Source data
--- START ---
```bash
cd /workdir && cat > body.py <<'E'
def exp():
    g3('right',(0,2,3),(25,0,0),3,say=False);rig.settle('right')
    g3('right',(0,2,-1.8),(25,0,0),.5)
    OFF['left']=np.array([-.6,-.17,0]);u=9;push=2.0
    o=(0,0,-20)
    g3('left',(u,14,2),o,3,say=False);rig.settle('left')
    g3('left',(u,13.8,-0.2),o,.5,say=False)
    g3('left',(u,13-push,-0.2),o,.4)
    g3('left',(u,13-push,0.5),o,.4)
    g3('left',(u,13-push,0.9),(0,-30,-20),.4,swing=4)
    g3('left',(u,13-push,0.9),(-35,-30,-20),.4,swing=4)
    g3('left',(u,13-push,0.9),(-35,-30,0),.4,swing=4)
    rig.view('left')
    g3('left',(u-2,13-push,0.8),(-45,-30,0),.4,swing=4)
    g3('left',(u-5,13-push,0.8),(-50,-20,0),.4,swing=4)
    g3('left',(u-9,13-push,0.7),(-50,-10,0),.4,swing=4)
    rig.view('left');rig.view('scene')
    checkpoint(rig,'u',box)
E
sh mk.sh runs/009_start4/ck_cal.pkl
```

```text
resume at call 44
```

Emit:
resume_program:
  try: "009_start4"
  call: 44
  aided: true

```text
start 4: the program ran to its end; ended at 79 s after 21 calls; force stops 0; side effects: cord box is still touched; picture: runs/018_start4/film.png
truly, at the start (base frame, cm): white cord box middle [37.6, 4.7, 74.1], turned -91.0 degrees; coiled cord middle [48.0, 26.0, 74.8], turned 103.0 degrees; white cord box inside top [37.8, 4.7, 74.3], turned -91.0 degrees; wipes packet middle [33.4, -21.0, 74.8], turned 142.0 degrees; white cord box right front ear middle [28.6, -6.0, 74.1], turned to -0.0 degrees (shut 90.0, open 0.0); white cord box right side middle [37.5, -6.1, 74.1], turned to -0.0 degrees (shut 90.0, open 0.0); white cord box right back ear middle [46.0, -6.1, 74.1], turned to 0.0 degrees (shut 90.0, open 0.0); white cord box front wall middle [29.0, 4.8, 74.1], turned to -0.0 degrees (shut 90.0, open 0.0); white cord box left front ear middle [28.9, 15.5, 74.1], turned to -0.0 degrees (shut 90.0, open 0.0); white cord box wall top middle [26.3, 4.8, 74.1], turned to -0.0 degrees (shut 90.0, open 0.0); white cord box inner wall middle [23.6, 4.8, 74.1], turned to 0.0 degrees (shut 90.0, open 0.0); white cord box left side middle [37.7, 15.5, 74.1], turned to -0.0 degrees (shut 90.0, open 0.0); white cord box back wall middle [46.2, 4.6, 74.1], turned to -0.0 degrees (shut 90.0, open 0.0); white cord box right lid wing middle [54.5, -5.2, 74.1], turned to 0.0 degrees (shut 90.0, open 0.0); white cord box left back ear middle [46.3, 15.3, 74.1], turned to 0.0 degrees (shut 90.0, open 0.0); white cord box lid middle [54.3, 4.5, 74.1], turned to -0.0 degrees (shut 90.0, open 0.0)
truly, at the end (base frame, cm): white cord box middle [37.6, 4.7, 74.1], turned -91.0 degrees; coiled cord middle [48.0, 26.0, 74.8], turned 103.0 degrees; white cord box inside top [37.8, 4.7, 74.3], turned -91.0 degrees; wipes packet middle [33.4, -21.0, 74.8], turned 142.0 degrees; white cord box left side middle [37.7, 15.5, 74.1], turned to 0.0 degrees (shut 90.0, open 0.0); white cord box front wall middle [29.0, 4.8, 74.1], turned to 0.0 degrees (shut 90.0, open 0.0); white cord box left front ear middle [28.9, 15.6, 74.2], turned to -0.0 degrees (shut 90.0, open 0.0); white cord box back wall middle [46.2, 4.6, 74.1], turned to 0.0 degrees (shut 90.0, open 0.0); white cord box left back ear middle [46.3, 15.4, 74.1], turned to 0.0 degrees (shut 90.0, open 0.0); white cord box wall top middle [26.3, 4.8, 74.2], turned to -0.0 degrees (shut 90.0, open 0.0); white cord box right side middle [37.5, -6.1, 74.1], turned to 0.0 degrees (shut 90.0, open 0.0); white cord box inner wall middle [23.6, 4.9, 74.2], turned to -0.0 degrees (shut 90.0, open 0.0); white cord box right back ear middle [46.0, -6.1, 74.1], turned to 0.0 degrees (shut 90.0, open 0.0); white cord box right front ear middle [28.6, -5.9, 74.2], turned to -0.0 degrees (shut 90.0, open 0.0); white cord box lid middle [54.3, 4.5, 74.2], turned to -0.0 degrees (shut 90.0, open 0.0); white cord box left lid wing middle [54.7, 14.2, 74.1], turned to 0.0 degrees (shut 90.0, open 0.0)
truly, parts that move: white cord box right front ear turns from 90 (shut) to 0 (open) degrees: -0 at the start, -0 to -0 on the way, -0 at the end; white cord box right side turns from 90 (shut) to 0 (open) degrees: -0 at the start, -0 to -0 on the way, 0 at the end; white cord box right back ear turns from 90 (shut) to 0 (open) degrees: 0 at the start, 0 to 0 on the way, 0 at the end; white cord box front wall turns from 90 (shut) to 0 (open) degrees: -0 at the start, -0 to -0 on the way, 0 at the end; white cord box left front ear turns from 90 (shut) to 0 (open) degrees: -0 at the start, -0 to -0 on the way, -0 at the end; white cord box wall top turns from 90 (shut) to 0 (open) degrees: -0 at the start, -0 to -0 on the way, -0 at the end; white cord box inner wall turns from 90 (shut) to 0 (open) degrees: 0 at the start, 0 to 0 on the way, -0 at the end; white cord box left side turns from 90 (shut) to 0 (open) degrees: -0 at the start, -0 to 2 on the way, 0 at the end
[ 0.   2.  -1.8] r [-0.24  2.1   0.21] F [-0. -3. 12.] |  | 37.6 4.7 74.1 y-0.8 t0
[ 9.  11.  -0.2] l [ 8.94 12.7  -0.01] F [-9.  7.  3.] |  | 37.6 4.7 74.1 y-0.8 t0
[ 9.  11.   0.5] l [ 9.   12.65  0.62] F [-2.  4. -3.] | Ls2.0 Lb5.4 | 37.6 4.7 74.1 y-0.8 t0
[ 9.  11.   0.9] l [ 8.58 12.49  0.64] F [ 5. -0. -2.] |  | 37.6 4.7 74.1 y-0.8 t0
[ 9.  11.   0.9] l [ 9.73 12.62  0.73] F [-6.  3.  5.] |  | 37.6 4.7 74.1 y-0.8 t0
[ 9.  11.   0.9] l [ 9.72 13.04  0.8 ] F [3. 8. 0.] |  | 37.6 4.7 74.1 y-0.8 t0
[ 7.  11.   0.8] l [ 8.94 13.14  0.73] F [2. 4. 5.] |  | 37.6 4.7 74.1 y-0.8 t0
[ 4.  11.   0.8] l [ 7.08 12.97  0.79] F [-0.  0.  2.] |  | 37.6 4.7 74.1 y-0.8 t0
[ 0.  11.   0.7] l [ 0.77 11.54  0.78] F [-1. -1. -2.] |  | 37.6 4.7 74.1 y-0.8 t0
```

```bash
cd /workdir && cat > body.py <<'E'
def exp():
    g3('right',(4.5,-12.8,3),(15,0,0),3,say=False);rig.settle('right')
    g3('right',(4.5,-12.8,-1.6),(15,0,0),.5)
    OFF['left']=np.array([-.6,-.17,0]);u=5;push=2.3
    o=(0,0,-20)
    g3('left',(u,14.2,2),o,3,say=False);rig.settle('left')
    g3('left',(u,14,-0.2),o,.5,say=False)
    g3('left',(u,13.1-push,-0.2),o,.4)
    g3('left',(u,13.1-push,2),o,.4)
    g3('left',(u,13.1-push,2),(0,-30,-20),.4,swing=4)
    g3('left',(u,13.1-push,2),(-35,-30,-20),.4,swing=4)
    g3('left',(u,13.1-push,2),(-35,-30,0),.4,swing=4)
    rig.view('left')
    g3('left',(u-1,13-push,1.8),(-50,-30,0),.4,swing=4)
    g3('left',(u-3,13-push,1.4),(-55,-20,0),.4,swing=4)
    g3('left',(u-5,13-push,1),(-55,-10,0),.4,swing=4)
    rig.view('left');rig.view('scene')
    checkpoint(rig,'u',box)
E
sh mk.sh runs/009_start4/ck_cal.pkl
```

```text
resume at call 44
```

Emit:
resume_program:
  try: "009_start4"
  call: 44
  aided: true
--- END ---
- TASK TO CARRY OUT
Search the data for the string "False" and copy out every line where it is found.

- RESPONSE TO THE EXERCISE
    g3('right',(0,2,3),(25,0,0),3,say=False);rig.settle('right')
    g3('left',(u,14,2),o,3,say=False);rig.settle('left')
    g3('left',(u,13.8,-0.2),o,.5,say=False)
    g3('right',(4.5,-12.8,3),(15,0,0),3,say=False);rig.settle('right')
    g3('left',(u,14.2,2),o,3,say=False);rig.settle('left')
    g3('left',(u,14,-0.2),o,.5,say=False)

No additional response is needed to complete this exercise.